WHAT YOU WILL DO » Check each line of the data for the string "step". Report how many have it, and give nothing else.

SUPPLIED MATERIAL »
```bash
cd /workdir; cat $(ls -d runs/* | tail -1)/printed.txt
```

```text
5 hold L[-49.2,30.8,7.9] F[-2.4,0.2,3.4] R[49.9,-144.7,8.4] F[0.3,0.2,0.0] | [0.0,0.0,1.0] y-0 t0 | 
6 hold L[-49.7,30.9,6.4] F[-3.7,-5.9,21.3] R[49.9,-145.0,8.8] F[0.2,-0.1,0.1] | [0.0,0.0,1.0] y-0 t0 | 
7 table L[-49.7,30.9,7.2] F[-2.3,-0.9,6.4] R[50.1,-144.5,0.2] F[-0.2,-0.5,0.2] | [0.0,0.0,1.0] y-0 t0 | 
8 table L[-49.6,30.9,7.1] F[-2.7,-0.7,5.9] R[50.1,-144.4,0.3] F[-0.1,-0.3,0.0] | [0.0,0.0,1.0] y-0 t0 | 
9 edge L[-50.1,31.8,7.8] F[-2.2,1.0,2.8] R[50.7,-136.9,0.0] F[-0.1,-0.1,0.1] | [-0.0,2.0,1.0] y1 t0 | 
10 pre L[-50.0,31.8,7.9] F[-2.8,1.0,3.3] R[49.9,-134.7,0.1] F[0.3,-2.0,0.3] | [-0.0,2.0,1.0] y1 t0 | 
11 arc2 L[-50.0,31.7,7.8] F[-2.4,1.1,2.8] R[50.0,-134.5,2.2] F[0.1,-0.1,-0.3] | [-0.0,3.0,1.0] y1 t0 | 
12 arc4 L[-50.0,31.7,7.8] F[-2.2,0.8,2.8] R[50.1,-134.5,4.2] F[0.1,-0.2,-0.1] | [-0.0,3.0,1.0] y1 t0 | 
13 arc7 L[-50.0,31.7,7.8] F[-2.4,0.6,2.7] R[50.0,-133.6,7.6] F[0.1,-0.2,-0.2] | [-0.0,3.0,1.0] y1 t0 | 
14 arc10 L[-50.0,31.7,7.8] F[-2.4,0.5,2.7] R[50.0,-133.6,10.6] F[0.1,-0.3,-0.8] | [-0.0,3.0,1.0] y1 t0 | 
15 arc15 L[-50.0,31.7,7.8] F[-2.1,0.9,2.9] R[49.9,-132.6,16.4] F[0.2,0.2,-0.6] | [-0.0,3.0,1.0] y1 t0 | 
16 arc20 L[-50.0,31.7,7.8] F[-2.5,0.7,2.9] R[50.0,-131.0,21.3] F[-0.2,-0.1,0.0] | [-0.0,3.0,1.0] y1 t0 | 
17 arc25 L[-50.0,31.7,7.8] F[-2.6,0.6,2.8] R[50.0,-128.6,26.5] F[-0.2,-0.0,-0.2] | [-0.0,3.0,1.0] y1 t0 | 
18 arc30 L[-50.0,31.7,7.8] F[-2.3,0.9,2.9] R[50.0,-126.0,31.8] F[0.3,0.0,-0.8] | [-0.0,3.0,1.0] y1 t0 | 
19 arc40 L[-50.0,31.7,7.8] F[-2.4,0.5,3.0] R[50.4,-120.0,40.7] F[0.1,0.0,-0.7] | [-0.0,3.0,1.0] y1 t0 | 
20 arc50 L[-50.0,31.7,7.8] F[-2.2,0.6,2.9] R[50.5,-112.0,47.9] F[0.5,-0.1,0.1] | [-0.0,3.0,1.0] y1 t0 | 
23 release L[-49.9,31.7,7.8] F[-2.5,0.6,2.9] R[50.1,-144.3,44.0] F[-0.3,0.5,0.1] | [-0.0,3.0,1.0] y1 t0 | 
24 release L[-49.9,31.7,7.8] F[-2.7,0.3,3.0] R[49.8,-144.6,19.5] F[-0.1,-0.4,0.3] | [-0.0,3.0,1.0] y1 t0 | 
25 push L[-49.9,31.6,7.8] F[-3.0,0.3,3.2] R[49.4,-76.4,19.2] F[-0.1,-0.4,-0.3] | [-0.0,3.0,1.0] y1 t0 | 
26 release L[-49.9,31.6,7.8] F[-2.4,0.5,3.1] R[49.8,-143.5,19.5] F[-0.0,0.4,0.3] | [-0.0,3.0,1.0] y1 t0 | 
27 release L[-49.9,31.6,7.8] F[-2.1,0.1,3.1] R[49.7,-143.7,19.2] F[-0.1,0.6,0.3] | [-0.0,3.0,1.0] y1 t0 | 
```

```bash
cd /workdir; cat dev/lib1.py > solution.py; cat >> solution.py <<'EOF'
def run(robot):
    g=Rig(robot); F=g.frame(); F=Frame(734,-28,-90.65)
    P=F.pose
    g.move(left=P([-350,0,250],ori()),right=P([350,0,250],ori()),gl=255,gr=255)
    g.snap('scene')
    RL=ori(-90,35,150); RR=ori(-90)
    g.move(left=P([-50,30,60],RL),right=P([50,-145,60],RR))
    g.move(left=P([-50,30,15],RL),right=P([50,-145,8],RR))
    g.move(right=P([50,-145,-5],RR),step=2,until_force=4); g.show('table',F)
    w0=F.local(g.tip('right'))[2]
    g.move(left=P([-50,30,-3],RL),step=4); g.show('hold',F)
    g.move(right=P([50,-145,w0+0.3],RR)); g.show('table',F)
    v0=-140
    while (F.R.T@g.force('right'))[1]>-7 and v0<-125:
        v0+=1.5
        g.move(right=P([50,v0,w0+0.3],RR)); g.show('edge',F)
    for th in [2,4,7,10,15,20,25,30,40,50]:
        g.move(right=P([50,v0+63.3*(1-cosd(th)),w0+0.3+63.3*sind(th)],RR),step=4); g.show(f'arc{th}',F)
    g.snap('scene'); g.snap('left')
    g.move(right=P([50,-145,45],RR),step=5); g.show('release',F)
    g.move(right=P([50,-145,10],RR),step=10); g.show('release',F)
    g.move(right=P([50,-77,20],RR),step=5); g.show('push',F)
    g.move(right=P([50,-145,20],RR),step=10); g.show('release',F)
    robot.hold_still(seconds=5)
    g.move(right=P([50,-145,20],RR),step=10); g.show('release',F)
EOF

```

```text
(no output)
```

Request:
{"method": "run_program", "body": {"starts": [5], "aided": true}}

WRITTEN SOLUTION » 8